A further point of the appellant relates to rebuttal testimony given by an expert witness. In so far as the contention is based on the claim that this expert did not have before him a hypothetical question assuming the facts, but rested op evidence that he had heard given by other witnesses, the claim is without merit inasmuch as the only basis adopted was that which was actually testified to, such as the radius of the crane, the rebuttal witness accepting that testimony as his own. Other testimony was based upon the specifications of the crane that were in evidence, which the defendant admitted applied to this particular crane. In so far as the claim of error relates to the right to receive this evidence in rebuttal, its reception was a matter that rested in sound discretion, which I do not think was abused.

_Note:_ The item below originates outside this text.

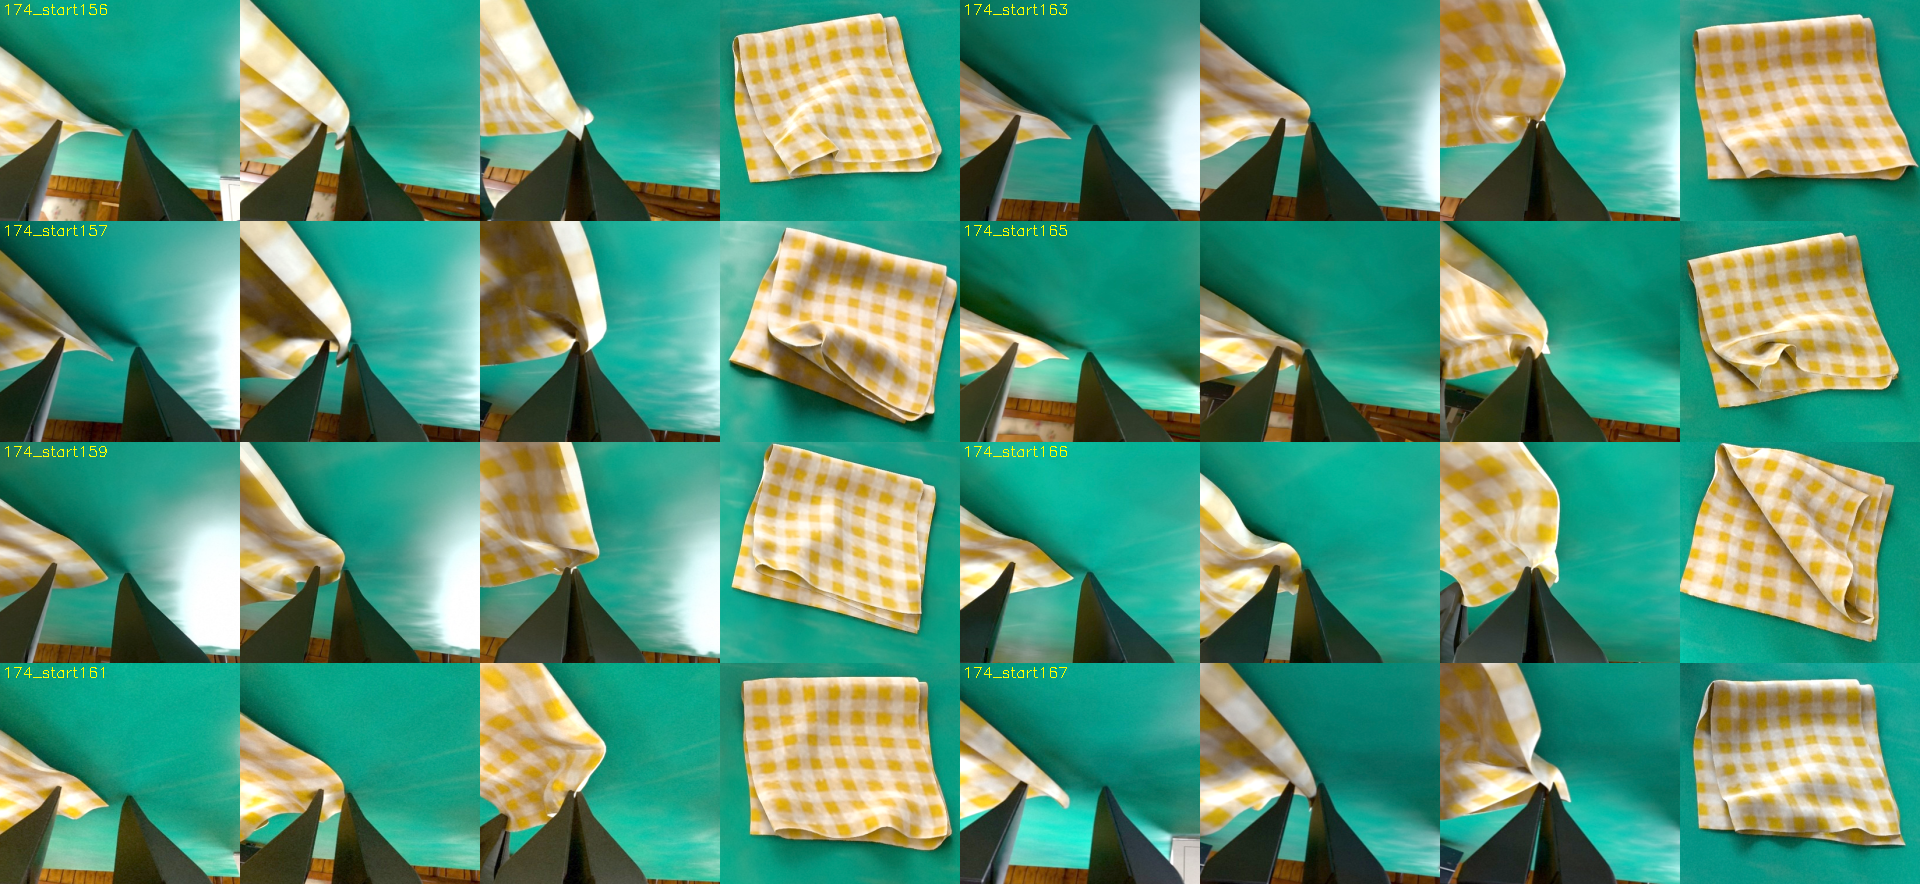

It is further alleged by the appellant that plaintiff’s counsel made a reference to insurance; and numerous cases are cited which have *136held it error to make a reference before the jury in a personal injury action, based upon negligence, to casualty insurance taken out by the defendant.
Such was not the case here, however. The insurance involved in this case, or brought into the record, was the so-called workmen’s compensation insurance; and at the very outset of the case, in the opening of defendant’s counsel, he himself injected the fact that the defendant had workmen’s compensation insurance. To this statement plaintiff’s counsel objected. The theory upon which this was brought into the case was that evolved by the defendant, to the effect that as a special employer it was equally liable with the general employer to meet an award under the Workmen’s Compensation Law. (Matter of De Noyer v. Cavanaugh, 221 N. Y. 273; Matter of Schweitzer v. Thompson & Norris Co., 229 id. 97.) During the trial, and over plaintiff’s objection, the defendant offered and there was received in evidence the policy issued to the defendant by an insurance carrier covering the workmen’s compensation to which the workmen might be entitled in case of injury in the course of their employment. Appellant’s counsel argues strenuously that the references to this policy made by plaintiff’s counsel in summing up were prejudicial and within the condemnation of the cases he cites. This case, in the circumstances, is not one where the subject of insurance could possibly arouse prejudice when the defendant relied upon that very insurance to establish that it had taken out workmen’s compensation which rendered the decedent its employee, and to which scheme of compensation it urged upon the trial, as it urges here, the widow and next of kin should be remitted. It should be added that although such was the claim of the appellant its compensation policy does not bear it out, as there is nothing therein to indicate what employees the defendant was covering or that the employees of the Long Island Railroad Company were protected. The claim is wholly based upon the Court of Appeals decisions cited (supra),. which indicate that compensation might be awarded against either the general employer or the special employer in certain circumstances.
The judgment should be affirmed, with costs.
Present — Lazansky, P. J., Rich, Young, Kapper and Hagarty, JJ.
Judgment unanimously affirmed, with costs.